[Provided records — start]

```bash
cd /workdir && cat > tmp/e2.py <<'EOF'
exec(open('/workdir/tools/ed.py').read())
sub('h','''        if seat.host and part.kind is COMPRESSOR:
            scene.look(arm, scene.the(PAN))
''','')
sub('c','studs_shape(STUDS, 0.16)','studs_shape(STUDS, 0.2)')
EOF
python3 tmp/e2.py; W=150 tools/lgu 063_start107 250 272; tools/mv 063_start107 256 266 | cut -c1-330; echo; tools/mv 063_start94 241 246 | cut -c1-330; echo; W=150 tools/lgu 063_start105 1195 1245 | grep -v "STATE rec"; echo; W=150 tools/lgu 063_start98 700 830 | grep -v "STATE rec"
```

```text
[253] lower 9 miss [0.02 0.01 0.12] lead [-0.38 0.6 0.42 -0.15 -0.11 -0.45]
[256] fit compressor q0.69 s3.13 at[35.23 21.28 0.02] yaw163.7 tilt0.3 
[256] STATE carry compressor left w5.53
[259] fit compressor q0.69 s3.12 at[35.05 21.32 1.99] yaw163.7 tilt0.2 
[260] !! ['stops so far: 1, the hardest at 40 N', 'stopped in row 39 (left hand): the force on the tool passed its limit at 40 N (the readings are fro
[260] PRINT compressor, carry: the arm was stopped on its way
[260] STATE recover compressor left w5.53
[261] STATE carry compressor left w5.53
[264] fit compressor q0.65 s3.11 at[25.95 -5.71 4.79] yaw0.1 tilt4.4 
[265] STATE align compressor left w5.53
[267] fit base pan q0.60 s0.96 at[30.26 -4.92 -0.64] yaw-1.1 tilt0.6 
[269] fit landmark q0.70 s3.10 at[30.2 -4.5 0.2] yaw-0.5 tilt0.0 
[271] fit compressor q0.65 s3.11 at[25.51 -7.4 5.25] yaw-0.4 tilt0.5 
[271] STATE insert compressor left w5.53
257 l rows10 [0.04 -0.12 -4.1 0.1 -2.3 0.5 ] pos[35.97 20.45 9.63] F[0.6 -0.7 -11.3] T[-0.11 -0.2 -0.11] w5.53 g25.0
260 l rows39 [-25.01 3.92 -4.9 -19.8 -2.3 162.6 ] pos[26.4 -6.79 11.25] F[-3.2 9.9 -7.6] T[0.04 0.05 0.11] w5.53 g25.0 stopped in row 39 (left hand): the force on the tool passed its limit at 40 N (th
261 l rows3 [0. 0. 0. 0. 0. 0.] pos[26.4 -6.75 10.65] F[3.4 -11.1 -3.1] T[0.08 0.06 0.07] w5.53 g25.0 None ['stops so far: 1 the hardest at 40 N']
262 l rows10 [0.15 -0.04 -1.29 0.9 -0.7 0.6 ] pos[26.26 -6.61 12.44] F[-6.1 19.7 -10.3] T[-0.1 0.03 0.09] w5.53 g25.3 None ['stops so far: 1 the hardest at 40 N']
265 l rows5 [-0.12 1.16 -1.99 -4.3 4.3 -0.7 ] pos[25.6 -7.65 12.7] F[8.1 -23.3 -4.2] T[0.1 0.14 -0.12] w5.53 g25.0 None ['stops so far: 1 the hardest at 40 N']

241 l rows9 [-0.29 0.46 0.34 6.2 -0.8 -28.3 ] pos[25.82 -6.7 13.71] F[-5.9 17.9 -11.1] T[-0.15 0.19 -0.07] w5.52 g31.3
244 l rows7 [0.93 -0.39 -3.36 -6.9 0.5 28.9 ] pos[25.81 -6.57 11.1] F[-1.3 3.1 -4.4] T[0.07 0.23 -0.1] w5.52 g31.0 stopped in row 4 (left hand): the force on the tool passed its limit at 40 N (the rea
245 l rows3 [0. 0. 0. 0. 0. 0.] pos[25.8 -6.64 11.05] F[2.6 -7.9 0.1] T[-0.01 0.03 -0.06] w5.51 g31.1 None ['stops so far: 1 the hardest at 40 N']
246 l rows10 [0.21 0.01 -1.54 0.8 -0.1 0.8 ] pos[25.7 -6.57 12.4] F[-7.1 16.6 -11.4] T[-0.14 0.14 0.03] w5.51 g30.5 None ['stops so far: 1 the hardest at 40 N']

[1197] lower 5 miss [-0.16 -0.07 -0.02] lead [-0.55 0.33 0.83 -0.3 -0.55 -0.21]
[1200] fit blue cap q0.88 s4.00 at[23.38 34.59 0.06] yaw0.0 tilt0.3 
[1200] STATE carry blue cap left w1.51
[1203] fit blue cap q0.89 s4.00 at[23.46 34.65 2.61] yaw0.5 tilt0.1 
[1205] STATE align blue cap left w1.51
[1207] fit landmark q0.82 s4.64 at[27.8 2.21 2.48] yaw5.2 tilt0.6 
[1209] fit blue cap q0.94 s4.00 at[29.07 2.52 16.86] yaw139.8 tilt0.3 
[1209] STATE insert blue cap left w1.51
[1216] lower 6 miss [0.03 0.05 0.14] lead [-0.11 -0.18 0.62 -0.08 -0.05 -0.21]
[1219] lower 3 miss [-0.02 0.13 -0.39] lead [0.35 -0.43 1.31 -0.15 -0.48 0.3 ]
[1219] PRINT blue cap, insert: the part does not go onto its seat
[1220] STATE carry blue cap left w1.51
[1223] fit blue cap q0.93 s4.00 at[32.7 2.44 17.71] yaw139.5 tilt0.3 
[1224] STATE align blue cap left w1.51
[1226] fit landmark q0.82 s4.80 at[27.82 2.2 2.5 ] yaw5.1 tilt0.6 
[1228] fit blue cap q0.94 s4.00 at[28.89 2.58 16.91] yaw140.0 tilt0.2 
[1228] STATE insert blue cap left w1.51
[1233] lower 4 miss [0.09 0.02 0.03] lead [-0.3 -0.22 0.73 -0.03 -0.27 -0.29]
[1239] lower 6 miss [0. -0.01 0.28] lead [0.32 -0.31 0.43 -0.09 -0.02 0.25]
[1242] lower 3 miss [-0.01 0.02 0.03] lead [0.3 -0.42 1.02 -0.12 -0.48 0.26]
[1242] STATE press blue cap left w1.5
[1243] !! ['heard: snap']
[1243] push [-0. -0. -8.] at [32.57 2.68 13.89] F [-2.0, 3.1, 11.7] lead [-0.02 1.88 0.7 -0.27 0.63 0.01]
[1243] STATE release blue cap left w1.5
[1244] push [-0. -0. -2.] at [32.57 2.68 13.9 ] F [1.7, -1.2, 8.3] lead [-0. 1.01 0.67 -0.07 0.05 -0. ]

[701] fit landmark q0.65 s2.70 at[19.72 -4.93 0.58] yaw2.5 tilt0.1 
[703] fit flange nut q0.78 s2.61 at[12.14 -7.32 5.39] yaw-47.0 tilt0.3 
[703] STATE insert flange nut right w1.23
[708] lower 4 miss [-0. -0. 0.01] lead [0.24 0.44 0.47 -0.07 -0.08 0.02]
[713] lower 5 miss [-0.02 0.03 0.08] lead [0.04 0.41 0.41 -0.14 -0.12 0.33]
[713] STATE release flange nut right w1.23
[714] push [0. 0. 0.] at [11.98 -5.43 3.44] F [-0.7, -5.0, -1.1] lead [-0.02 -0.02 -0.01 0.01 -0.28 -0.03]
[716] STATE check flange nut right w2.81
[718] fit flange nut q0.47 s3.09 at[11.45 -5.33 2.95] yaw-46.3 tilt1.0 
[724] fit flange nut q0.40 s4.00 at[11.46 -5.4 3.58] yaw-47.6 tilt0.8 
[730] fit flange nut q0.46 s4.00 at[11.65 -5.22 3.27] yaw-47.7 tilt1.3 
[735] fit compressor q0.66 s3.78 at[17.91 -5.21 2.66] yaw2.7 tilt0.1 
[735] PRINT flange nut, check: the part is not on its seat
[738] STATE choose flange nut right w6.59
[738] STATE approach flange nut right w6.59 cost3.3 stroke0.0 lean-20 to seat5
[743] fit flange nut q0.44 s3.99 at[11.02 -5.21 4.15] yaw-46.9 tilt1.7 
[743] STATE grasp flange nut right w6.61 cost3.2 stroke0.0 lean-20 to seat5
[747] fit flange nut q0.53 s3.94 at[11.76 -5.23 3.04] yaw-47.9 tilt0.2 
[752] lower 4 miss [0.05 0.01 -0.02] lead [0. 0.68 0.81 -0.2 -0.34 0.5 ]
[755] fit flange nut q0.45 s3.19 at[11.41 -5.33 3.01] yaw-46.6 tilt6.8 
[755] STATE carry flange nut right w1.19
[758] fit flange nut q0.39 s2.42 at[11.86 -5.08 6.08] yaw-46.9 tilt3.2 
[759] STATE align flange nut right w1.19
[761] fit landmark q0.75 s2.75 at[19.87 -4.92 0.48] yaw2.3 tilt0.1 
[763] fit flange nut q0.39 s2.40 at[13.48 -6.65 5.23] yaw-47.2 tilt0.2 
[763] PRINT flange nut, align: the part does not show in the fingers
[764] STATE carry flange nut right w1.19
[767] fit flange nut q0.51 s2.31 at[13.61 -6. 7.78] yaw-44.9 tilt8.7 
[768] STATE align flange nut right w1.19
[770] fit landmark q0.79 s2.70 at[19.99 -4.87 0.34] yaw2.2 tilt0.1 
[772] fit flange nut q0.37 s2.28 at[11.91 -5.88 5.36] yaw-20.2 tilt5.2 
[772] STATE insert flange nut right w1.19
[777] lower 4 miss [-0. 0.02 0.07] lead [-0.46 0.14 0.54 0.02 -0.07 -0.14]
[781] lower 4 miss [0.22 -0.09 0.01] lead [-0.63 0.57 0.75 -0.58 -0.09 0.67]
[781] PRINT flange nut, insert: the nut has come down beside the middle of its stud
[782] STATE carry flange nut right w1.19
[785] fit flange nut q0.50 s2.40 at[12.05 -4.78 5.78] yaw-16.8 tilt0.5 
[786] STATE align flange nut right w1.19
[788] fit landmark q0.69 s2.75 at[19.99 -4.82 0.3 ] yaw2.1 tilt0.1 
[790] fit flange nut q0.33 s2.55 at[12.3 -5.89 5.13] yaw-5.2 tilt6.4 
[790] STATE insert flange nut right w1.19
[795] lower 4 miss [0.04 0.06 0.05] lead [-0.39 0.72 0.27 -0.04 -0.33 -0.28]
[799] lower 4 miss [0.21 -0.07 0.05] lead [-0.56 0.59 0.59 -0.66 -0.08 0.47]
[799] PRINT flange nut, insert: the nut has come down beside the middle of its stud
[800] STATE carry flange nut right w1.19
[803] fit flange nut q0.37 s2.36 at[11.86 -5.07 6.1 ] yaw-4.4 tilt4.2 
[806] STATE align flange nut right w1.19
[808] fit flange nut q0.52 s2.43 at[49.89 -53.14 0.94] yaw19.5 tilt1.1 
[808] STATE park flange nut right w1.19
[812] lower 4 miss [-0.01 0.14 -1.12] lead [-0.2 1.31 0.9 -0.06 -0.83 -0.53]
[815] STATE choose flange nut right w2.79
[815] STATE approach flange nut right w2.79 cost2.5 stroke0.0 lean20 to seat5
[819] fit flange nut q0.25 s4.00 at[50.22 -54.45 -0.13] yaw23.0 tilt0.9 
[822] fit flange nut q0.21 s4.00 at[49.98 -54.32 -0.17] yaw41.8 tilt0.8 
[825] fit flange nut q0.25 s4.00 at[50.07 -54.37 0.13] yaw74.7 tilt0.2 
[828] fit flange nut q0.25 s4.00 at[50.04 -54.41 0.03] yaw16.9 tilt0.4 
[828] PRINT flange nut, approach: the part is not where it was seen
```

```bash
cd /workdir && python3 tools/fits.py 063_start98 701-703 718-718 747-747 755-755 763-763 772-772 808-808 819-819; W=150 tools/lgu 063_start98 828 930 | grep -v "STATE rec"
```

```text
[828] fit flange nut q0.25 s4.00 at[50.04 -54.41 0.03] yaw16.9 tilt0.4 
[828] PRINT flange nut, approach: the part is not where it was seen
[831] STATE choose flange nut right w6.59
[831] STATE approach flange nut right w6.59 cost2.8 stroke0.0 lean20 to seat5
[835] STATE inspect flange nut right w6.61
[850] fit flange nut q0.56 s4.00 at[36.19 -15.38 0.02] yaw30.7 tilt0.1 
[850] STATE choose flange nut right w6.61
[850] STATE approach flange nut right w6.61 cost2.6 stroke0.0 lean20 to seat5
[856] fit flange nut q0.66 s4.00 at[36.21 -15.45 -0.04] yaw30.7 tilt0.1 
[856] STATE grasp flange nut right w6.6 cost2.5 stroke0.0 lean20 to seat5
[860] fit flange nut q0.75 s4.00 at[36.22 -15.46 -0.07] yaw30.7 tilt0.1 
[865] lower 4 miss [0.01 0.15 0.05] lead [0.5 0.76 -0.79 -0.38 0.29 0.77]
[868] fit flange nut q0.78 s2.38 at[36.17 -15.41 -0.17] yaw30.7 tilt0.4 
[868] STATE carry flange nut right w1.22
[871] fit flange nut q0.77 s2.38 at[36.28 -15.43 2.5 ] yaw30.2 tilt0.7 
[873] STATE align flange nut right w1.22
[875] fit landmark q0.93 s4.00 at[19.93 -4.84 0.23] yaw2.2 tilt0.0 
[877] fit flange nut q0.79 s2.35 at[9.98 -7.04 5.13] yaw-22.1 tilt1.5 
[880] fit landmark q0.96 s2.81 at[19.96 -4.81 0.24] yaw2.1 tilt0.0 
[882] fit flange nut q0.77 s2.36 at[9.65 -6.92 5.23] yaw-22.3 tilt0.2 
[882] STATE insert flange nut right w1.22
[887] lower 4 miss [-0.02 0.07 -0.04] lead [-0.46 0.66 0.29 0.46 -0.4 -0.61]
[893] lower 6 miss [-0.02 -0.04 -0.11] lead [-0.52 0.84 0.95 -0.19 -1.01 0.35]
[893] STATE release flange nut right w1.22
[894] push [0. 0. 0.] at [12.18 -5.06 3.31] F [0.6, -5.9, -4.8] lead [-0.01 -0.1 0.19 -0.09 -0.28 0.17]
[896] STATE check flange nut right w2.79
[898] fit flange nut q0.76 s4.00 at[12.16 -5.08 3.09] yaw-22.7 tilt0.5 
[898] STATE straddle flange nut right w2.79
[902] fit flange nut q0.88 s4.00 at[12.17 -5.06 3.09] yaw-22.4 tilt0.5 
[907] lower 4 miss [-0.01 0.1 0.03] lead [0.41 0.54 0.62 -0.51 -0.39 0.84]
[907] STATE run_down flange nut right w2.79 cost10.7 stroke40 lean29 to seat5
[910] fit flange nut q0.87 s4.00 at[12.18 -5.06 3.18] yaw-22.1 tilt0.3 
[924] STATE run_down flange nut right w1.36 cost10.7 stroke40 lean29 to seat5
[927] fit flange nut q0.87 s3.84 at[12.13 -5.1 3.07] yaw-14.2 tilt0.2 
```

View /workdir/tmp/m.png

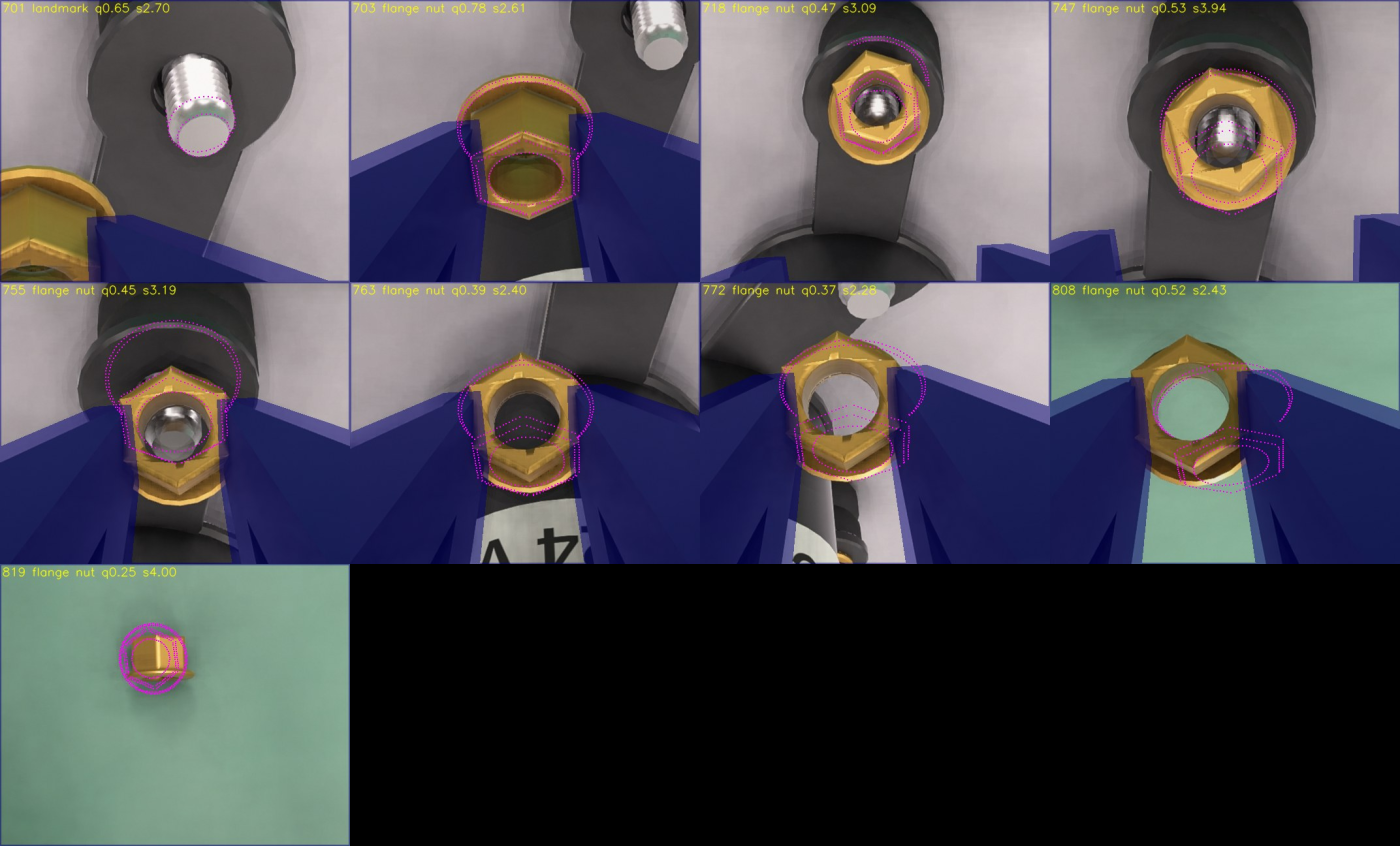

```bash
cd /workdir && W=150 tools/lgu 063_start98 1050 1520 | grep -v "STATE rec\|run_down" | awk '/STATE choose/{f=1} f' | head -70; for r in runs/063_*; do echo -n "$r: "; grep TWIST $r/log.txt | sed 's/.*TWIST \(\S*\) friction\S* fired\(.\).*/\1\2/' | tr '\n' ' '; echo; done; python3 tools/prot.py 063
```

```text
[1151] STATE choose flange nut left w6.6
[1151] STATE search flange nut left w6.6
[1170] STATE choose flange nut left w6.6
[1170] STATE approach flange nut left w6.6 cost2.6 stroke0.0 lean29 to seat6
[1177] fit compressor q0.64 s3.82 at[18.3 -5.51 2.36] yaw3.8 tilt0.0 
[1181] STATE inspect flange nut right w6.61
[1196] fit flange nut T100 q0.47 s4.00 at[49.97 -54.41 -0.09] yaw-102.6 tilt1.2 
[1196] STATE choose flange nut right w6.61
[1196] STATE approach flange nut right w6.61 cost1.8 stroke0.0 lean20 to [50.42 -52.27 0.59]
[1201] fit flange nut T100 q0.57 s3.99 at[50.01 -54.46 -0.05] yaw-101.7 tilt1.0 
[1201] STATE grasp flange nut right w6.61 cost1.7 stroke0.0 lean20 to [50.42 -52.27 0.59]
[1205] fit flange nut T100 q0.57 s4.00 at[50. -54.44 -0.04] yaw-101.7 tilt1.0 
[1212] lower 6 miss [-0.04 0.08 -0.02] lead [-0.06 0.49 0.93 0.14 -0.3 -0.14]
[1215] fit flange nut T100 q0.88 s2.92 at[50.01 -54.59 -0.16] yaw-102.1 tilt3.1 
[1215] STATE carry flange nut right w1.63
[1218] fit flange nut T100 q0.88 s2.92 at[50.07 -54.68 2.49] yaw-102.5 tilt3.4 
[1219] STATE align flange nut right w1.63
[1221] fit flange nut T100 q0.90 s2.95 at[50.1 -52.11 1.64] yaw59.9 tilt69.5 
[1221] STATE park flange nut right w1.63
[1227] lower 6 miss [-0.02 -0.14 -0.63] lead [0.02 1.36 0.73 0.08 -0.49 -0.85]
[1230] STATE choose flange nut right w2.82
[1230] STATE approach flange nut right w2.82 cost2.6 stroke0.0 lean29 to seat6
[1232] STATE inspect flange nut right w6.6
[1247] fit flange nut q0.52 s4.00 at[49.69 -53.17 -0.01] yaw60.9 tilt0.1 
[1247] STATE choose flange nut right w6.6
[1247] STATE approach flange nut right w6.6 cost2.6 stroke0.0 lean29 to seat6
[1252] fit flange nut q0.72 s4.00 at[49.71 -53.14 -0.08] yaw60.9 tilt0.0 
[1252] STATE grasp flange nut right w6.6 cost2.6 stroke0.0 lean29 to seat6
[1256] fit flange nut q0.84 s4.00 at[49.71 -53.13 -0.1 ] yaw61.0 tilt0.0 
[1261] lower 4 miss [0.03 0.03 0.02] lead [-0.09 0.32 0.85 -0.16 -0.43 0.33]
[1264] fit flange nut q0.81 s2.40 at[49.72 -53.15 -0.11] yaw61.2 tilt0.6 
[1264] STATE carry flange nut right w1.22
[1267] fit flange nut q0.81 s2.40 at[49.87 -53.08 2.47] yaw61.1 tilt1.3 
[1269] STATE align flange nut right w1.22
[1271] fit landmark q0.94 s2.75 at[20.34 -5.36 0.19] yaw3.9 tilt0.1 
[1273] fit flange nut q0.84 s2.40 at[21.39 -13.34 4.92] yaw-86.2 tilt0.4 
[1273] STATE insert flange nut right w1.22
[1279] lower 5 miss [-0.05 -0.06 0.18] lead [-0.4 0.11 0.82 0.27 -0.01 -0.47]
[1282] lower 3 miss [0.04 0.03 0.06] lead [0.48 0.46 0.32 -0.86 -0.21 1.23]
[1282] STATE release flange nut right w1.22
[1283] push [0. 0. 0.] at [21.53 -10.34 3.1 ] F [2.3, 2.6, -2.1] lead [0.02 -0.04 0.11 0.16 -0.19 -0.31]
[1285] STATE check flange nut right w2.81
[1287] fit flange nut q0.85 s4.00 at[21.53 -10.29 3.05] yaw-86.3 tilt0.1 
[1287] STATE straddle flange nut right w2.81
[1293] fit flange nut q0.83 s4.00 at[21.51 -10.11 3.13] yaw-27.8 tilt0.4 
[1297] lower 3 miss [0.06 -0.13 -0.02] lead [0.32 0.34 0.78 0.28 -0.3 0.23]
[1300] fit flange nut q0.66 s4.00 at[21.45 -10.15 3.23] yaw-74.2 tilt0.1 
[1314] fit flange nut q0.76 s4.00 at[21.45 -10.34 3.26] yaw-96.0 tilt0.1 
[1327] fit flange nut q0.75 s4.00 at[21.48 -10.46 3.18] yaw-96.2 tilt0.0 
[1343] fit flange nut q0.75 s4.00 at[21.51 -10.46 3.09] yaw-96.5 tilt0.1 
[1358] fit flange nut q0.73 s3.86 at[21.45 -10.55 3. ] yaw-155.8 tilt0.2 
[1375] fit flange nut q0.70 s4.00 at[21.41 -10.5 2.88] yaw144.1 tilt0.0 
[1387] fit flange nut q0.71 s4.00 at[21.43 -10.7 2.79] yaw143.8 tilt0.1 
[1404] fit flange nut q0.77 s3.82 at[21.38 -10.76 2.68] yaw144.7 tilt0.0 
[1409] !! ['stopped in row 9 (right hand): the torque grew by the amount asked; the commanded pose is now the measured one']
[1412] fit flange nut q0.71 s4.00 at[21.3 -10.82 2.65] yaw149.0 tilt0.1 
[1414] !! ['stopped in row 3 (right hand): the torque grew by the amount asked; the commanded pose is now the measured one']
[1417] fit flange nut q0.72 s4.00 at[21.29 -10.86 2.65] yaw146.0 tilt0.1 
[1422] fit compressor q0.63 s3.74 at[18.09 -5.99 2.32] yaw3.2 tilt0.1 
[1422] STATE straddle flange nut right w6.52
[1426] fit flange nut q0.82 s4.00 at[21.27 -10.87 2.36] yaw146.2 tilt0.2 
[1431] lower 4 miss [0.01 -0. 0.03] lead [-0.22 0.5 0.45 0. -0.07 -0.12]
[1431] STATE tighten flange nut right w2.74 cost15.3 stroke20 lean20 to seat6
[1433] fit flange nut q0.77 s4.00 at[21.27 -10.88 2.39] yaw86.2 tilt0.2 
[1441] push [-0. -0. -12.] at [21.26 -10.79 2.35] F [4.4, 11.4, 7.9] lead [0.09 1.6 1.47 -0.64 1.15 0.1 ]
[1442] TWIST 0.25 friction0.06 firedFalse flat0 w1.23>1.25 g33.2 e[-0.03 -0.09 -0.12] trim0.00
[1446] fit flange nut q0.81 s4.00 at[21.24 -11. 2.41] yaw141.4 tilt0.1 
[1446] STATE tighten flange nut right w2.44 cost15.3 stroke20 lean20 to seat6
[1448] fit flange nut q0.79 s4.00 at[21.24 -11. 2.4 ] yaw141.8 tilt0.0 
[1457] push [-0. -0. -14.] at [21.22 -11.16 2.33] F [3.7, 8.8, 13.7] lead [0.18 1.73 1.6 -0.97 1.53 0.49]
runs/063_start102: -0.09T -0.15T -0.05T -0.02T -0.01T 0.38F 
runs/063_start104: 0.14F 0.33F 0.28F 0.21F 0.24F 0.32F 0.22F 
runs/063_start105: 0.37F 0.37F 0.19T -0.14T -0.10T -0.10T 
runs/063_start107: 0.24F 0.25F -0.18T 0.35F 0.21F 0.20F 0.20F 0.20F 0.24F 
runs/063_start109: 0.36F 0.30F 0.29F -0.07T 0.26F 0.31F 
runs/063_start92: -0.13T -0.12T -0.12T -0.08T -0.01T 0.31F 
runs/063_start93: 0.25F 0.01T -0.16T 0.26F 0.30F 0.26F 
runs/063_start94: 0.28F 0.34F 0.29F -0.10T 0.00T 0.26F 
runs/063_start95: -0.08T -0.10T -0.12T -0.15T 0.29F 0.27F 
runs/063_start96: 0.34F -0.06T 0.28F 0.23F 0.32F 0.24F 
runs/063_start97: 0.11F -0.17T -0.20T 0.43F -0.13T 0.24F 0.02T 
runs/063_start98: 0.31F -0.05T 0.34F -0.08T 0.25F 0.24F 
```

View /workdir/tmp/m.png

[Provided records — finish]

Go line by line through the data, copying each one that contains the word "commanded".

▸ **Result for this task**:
[1409] !! ['stopped in row 9 (right hand): the torque grew by the amount asked; the commanded pose is now the measured one']
[1414] !! ['stopped in row 3 (right hand): the torque grew by the amount asked; the commanded pose is now the measured one']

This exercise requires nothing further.